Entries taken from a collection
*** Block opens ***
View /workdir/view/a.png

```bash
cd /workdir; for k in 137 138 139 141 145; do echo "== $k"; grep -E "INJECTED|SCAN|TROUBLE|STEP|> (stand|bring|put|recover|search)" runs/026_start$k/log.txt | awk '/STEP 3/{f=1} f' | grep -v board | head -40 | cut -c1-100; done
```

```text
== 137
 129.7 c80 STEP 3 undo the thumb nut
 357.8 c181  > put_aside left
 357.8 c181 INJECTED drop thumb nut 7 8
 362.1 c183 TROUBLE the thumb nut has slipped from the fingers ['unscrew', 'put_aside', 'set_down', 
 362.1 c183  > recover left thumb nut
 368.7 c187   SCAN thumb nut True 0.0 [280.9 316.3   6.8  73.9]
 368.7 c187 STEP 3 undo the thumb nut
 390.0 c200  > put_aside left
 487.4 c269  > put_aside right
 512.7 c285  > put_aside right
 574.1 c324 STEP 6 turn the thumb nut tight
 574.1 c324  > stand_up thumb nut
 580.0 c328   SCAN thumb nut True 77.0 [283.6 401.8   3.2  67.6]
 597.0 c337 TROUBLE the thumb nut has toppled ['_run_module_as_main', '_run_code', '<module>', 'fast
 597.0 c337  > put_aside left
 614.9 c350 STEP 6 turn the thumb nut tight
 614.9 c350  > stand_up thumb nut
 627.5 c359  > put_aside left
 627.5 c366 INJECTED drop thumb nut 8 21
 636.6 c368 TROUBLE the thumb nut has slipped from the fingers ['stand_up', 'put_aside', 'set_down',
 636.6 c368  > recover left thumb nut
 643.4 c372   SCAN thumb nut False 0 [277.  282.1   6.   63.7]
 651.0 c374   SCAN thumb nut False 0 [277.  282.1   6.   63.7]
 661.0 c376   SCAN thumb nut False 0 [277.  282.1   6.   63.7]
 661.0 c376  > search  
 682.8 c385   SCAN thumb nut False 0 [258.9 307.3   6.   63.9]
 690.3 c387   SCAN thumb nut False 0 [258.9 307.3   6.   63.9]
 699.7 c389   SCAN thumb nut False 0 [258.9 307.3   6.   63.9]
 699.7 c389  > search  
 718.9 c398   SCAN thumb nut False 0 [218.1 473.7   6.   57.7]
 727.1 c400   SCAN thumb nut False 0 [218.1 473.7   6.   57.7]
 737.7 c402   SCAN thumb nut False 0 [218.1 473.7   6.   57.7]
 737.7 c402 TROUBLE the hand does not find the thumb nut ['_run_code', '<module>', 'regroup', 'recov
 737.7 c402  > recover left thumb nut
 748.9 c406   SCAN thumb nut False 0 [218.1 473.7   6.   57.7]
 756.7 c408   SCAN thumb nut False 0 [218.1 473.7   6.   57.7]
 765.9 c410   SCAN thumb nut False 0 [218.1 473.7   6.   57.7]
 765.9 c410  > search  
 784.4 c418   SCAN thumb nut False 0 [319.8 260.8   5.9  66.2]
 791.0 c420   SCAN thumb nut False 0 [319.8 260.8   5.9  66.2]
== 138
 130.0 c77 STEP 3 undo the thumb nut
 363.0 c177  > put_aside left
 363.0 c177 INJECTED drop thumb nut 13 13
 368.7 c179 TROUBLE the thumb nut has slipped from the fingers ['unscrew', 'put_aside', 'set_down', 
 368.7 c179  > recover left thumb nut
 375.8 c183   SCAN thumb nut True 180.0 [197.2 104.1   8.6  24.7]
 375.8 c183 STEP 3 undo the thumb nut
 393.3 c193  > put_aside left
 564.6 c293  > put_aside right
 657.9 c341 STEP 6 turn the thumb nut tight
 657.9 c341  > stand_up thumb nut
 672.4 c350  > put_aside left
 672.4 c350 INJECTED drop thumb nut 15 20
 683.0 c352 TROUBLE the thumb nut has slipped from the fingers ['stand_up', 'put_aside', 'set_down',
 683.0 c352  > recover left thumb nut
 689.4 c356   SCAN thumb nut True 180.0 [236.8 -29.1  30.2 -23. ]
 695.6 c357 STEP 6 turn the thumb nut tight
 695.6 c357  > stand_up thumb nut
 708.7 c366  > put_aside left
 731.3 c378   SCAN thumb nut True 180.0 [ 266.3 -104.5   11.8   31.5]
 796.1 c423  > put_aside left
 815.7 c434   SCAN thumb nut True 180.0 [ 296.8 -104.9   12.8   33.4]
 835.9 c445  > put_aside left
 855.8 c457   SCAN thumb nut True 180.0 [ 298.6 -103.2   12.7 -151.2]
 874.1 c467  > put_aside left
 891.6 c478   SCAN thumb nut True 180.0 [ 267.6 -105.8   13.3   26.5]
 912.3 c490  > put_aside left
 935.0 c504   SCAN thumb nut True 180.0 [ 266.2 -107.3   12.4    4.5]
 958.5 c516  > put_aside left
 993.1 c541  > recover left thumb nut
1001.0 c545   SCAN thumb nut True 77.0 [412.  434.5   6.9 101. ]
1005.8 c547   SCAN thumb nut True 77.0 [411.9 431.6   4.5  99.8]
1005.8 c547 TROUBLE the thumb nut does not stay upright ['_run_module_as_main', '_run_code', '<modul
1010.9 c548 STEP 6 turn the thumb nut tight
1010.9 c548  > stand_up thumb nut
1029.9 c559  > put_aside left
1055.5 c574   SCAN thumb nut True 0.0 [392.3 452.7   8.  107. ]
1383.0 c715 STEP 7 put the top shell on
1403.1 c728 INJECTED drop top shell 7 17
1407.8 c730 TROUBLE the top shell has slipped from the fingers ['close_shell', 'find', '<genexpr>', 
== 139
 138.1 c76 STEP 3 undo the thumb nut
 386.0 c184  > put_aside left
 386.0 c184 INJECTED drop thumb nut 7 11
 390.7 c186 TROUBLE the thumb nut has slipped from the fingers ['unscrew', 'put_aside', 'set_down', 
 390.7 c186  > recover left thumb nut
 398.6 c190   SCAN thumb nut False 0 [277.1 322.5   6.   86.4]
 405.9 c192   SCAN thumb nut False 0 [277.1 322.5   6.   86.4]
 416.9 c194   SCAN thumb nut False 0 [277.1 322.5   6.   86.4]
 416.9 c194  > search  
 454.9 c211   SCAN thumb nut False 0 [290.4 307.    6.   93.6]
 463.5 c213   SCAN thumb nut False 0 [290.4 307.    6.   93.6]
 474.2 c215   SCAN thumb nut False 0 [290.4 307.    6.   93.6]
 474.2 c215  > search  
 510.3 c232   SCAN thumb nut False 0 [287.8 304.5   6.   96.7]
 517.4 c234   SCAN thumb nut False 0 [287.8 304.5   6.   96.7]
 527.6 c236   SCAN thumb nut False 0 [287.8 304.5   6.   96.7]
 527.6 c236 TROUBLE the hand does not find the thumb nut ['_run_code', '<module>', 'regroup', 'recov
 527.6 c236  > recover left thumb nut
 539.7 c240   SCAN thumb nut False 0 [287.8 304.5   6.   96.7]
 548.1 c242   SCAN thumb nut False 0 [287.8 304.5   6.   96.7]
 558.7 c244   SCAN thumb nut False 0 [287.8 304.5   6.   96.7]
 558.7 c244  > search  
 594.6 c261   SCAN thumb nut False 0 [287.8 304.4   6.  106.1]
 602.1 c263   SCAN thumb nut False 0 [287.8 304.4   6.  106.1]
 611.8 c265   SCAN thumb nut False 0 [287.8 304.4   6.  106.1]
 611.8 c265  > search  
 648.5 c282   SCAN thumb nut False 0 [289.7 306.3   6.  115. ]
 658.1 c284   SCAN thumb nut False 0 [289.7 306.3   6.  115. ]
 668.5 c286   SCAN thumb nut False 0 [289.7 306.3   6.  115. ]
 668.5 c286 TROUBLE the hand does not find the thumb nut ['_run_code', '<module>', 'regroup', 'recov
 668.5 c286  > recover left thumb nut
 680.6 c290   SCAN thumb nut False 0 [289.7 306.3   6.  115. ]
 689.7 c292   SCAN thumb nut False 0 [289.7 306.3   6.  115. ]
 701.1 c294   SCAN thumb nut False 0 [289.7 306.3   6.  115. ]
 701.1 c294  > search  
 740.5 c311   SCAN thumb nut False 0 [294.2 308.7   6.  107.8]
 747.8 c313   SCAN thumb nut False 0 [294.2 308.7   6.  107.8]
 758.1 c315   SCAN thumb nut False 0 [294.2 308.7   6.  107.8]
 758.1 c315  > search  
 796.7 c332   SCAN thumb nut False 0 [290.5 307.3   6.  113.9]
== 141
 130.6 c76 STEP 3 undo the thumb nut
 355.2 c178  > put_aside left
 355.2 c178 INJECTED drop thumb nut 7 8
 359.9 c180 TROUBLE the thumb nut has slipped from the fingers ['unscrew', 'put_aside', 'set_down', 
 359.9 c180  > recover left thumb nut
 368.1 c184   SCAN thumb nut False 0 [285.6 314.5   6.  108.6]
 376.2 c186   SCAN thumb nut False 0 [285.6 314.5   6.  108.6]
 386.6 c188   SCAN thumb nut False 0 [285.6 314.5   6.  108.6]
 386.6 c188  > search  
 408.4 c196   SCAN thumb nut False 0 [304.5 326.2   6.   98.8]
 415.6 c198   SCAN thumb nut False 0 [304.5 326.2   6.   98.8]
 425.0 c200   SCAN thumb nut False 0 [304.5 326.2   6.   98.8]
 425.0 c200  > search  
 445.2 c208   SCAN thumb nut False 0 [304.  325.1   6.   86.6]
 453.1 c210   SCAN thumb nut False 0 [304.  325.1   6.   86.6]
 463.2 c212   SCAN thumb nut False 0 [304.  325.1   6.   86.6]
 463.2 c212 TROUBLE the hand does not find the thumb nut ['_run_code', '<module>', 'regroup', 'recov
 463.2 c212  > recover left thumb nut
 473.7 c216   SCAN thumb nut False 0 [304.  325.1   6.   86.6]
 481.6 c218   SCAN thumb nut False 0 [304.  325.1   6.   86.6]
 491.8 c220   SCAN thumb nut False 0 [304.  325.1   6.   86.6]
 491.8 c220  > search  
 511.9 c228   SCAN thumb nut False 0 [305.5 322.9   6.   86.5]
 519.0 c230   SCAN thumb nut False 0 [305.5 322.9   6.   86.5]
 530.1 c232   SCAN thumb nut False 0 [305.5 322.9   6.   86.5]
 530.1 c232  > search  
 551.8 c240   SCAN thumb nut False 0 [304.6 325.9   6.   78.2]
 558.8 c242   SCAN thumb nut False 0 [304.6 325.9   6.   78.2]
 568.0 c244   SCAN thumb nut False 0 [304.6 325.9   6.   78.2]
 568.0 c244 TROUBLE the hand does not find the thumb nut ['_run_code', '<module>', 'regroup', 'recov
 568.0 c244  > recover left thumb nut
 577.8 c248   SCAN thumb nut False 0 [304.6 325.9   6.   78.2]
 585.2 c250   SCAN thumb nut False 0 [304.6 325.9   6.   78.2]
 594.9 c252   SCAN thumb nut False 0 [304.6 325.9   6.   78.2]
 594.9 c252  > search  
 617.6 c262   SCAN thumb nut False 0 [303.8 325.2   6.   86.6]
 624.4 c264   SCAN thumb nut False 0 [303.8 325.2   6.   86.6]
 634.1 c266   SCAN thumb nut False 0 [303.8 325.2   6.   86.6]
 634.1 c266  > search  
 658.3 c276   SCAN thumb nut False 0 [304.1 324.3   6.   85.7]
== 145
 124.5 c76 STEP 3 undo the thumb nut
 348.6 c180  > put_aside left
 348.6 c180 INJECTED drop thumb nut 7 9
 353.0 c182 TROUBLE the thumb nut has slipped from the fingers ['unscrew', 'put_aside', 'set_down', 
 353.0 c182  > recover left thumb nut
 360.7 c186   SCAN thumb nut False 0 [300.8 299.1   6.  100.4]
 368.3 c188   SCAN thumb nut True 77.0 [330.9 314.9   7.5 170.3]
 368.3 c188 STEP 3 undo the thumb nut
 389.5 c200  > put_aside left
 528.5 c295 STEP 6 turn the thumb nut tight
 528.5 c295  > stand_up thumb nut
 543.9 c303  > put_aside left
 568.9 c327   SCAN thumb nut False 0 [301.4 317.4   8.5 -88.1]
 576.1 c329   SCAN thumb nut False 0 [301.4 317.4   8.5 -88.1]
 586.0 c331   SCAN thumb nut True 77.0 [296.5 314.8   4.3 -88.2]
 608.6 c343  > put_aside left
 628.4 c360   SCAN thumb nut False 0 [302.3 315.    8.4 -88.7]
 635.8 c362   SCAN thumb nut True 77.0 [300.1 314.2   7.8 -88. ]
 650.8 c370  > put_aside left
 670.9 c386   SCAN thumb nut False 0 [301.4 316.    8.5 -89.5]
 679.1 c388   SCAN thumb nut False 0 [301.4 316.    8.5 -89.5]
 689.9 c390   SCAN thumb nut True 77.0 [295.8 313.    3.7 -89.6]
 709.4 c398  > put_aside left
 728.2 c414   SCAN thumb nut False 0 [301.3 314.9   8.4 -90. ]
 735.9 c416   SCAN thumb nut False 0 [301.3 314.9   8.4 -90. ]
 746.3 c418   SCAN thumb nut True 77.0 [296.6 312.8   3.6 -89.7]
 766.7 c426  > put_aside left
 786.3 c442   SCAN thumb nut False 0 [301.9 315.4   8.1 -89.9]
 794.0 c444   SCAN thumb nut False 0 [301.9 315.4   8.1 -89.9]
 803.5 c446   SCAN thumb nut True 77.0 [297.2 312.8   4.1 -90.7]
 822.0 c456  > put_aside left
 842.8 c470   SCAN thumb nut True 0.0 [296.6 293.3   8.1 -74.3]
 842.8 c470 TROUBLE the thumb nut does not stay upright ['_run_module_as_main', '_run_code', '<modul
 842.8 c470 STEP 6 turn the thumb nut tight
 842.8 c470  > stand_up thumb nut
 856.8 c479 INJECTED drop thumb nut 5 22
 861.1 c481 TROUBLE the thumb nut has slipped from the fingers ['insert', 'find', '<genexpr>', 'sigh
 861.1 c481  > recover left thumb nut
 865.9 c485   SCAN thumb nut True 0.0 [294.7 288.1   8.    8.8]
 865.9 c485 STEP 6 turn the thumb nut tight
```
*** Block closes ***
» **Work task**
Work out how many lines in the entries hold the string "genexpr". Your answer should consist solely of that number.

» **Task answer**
2